Cumhurbaşkanı Erdoğan'ın 9 Ağustus'ta Putin'le yapacağı görüşme bir çok noktada büyük önemli olduğunu belirten Yeni Şafak yazarı Erdal Tanas Karagöl, Rusya ile yeni dönem ne anlama geliyor? başlığıyla köşesine taşıdı.
Temmuz FETÖ darbe girişimi, Türkiye için bir milat oldu. Ekonomiden siyasete, uluslararası ilişkilerden yeni ekonomik entegrasyonlara kadar, Türkiye'de yeni bir dönemin başlangıcı olabilecek değişikliklerin yaşanabileceği bir süreç başlıyor.
Dost ve müttefik ülke olarak bildiğimiz ABD ve ticaretimizin yarısının gerçekleştiği AB ülkelerinin 15 Temmuz darbe girişiminde Türkiye'yi yalnız bırakmaları, hatta darbe girişiminin başarısızlığı sonrasında adeta şaşkınlık yaşamaları ve uzun süre darbe girişimine sessiz kalmaları bu ülkelerle ilişkilerin tamiri zor bir sürece girdiğimizin de bir işareti.
Darbe girişimi karşısında üç maymun oynanırken, AB ülkeleri Türkiye hakkında olumsuz açıklamalar yapmaktan da çekinmiyorlar. Bazı liderler ise, Türkiye'nin adaylık statüsünün durdurulması gibi ifadeler kullanmaktan kendilerini alamıyorlar.
AB ülkeleri ve ABD ile bunlar yaşanırken, Rusya ile yeni bir sayfa açılıyor. Rus savaş uçağının düşürülmesiyle duraklamaya giren siyasi ilişkiler, 15 Temmuz öncesinde düzelme sinyali veriyordu. Darbe girişimi sonrasında, AB ve ABD'nin olumsuz tavrına karşılık, Rusya Türkiye'ye destek verdi.
Cumhurbaşkanı Erdoğan'ın yarın gerçekleşecek Rusya ziyareti, bu desteğin fazlasıyla karşılık bulduğunu ortaya koyuyor. Dolayısıyla, Cumhurbaşkanı Erdoğan'ın ziyareti hem Rusya ile ikili ilişkiler için hem de Türkiye'nin AB ve ABD ilişkilerinin geleceği açısından çok önemli.
PEKİ, CUMHURBAŞKANI ERDOĞAN'IN RUSYA ZİYARETİ NEDEN ÇOK ÖNEMLİ?
* Türkiye, batılı dostlarının darbe girişimi sonrasında takındıkları ikiyüzlü tavırları nedeniyle, batılı dostlarına bu coğrafyada yalnız olmadığını, yeni alternatifler geliştirebileceğini göstermesi açısından önemli.

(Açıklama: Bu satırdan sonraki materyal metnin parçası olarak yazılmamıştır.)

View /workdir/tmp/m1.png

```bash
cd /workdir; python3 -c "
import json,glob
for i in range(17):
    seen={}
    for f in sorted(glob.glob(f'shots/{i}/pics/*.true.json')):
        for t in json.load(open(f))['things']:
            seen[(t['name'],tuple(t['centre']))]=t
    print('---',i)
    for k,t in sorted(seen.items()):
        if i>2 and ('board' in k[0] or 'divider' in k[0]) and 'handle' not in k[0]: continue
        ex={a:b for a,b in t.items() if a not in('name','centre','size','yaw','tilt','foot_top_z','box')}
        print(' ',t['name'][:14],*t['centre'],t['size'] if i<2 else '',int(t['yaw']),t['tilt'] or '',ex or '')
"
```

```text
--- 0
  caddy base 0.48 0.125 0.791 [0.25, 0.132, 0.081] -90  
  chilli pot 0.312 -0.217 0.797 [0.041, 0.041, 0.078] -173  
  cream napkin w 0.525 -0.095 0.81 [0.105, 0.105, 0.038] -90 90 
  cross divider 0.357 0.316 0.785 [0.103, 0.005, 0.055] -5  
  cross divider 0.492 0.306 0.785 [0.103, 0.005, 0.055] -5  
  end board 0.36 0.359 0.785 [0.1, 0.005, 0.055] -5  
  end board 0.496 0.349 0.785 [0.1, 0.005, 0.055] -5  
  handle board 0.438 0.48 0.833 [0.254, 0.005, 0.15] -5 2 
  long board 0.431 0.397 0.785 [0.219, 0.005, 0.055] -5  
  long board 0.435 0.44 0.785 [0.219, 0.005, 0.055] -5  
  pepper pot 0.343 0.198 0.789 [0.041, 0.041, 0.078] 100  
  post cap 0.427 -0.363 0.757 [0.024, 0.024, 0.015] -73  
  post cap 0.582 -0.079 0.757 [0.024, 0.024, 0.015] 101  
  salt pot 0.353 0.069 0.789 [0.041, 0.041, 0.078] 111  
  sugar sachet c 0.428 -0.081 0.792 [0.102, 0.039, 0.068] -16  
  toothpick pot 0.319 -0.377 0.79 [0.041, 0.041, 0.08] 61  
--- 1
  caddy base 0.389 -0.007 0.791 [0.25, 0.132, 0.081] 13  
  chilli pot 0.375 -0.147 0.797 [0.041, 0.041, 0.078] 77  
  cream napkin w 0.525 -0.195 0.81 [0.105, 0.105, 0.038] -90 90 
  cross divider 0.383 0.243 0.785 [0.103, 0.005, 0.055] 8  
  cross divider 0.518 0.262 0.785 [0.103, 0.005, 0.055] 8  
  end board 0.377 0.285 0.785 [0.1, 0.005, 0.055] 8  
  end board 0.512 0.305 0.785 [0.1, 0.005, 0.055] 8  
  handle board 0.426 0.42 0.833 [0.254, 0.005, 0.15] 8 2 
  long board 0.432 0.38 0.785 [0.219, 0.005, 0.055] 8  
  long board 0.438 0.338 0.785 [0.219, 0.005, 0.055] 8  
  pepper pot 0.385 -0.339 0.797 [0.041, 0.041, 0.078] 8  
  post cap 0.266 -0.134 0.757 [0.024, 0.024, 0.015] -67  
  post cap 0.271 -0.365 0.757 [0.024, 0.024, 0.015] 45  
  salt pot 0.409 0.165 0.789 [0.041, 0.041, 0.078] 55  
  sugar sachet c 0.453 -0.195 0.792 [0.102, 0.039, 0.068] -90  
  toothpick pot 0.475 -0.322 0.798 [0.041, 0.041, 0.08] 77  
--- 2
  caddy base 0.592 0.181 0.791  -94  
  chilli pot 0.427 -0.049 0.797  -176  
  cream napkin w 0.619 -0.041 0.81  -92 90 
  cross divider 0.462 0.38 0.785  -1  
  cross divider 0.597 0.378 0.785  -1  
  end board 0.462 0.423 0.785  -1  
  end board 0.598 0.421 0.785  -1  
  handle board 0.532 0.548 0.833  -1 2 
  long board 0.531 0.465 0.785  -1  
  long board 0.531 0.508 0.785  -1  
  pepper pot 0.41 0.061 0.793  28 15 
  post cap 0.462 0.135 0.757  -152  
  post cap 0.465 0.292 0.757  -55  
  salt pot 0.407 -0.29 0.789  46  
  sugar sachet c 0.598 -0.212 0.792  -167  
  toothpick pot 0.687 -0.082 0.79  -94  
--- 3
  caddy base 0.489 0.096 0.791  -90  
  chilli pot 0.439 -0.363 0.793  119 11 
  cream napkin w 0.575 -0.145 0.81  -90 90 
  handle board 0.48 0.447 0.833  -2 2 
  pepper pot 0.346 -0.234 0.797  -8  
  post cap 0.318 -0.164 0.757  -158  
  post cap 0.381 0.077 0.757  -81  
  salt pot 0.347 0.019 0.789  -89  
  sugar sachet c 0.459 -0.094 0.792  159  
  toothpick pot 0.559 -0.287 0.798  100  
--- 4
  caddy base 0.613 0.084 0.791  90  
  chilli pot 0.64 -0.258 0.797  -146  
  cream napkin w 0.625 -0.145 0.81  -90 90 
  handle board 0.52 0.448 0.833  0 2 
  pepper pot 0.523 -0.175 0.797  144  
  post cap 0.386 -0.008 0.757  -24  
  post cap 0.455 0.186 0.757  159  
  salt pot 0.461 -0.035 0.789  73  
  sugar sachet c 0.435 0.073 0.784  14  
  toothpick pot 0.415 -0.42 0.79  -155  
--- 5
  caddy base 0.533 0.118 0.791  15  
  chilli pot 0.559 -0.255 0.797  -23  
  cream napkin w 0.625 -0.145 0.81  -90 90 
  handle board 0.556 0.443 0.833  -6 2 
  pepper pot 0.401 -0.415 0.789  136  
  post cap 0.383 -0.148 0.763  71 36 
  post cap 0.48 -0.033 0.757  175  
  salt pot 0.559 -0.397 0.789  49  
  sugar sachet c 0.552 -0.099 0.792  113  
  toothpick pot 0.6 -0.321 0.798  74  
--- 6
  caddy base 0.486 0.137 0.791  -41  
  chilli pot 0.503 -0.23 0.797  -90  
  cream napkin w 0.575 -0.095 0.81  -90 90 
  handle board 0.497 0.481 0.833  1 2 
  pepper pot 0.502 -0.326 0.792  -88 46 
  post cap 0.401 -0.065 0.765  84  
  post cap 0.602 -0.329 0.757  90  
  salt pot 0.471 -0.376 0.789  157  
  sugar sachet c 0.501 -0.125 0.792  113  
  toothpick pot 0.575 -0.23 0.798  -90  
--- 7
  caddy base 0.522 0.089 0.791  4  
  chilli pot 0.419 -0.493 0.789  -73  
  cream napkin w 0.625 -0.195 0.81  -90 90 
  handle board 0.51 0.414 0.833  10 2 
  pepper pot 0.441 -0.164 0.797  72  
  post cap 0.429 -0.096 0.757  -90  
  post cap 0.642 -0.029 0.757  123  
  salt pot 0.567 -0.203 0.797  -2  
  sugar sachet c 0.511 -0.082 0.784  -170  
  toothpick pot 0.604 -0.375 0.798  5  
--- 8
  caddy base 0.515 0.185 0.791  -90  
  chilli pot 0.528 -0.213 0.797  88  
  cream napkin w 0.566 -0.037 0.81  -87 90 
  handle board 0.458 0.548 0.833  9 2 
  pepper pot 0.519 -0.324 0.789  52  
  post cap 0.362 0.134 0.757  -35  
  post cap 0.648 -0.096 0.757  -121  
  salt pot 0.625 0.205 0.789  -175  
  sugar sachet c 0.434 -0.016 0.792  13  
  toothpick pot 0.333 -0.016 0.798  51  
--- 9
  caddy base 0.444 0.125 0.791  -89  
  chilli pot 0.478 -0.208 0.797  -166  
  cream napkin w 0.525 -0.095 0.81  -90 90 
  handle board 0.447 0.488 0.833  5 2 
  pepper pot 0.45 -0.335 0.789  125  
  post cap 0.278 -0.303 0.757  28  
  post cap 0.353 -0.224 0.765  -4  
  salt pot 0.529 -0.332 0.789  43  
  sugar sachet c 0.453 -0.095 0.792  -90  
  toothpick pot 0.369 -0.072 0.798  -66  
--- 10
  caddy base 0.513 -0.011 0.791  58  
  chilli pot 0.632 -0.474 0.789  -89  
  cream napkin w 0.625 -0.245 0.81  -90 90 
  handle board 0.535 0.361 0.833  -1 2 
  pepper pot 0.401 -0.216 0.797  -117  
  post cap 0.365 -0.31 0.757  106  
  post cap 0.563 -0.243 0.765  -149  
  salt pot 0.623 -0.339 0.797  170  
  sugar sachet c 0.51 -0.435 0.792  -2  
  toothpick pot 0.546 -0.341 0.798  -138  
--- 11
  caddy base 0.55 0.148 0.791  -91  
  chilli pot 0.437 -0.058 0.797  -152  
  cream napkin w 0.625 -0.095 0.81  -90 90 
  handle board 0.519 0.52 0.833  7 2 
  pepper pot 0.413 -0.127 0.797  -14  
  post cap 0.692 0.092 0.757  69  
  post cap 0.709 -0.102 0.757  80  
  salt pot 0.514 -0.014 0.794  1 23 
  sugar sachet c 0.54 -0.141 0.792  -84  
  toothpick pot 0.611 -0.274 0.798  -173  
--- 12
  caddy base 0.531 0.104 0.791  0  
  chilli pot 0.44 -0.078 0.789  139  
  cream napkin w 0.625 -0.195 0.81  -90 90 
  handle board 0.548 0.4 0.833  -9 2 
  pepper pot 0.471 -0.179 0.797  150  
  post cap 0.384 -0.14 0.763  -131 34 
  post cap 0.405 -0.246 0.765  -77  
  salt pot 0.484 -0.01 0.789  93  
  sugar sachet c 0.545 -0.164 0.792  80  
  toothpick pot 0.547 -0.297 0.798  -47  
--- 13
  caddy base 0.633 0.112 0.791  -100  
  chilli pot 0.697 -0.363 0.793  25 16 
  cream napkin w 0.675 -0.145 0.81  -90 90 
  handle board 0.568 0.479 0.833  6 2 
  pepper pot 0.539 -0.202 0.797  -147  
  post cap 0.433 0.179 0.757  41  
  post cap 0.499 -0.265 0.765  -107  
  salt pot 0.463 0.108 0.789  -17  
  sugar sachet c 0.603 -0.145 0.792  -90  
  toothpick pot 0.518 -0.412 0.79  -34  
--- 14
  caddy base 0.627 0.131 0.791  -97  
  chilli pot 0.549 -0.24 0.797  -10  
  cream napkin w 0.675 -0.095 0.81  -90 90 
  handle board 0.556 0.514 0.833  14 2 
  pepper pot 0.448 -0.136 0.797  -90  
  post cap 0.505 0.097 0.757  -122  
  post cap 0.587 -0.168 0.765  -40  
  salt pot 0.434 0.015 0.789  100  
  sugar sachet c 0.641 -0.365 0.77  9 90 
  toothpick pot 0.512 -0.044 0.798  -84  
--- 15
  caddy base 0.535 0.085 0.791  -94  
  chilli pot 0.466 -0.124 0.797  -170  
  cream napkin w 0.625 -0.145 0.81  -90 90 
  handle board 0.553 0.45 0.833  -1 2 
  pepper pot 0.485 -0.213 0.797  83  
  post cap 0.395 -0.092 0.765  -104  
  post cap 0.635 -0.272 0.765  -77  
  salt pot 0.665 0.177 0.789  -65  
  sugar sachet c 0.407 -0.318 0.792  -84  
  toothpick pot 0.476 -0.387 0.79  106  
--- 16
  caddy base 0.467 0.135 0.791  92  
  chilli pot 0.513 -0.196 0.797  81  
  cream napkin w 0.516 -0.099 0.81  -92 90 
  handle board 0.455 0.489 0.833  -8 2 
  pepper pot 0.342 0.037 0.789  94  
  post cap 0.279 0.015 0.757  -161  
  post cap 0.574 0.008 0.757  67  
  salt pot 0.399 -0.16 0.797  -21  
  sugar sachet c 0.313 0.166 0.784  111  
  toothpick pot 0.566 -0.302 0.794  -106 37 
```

* Darbe girişimi sonrasında Türkiye'yi adeta boğmak, içine kapatmak ve krize sürüklemek isteyenlere inat, Türkiye'nin dışarıya açılması ve tüm gücüyle dünyaya mesaj vermesi açısından önemli. Cumhurbaşkanı Erdoğan'ın Rusya ziyaretiyle bunu bizzat gerçekleştirmesi daha da önemli.
* Rusya sahip olduğu enerji kaynaklarını, Türkiye ise sahip olduğu coğrafi konumunu birleştirerek enerjide stratejik özelliklerini kullanmaları konusundaki işbirliğini yeniden tesis edecekleri için önemli.
* Türkiye'nin son yıllarda sıklıkla dile getirdiği enerji merkezi olma arayışının tekrar hızlanması, diğer enerji kaynağı ülkeler ile işbirliğine ivme kazandırması açısından önemli.
* Avrupa'nın enerji arz güvenliğinde kilit olan Rus gazının Türkiye üzerinden Türk Akımı projesiyle sağlanacak olmasını tekrar gündeme getireceği için önemli. Ayrıca, AB'ye enerji arz güvenliği konusunda Rusya ve Türkiye'nin rolünün hatırlatması açısından önemli.
* Tabii bu durumda, yani Türk Akımı'nın yeniden gündeme gelmesiyle, AB'de bazı ülkelerin rahatsız olmaları daha önemli…
* Türkiye'nin enerjide dışarıya bağımlılığının azaltacak nükleer santrallerin başta da Akkuyu Nükleer Santrali'nin yapımının devam edeceğini göstermesi açısından önemli.
*Türkiye'nin yeni ekonomi hikâyesini AB ve ABD ile değil, bölgede kendi coğrafi konumuyla, işbirlikleriyle ve kendi imkânlarıyla yazabileceğini göstermesi açısından önemli.
* Bu bölgede yükselen ekonomilerin (Çin, Hindistan, Rusya) yeni dünya ekonomik düzeninde alternatifler geliştirme, ticareti bu bölgeye taşıma ve ülkelerin yeni ekonomi hikâyeleri yazmaları için kendi ülke paralarıyla ticaret yapma, işbirlikleri ve entegrasyonlar geliştireceklerini göstermeleri açısından önemli.
* Son olarak Türkiye, kendisi üzerinde oynanan oyunları bozabiliyor. Dolayısıyla, son yıllarda sahip olduğu özgüveni, milletten aldığı desteği ve alternatif ticari ortaklıklar oluşturma kapasitesi ile hem oyun kurma hem de kendi siyasi ve ekonomik hikâyesini yazmaya muktedirdir artık.
İşte bu mesaj, tüm dünyaya Rusya ziyaretiyle çok güçlü bir şekilde verilecektir.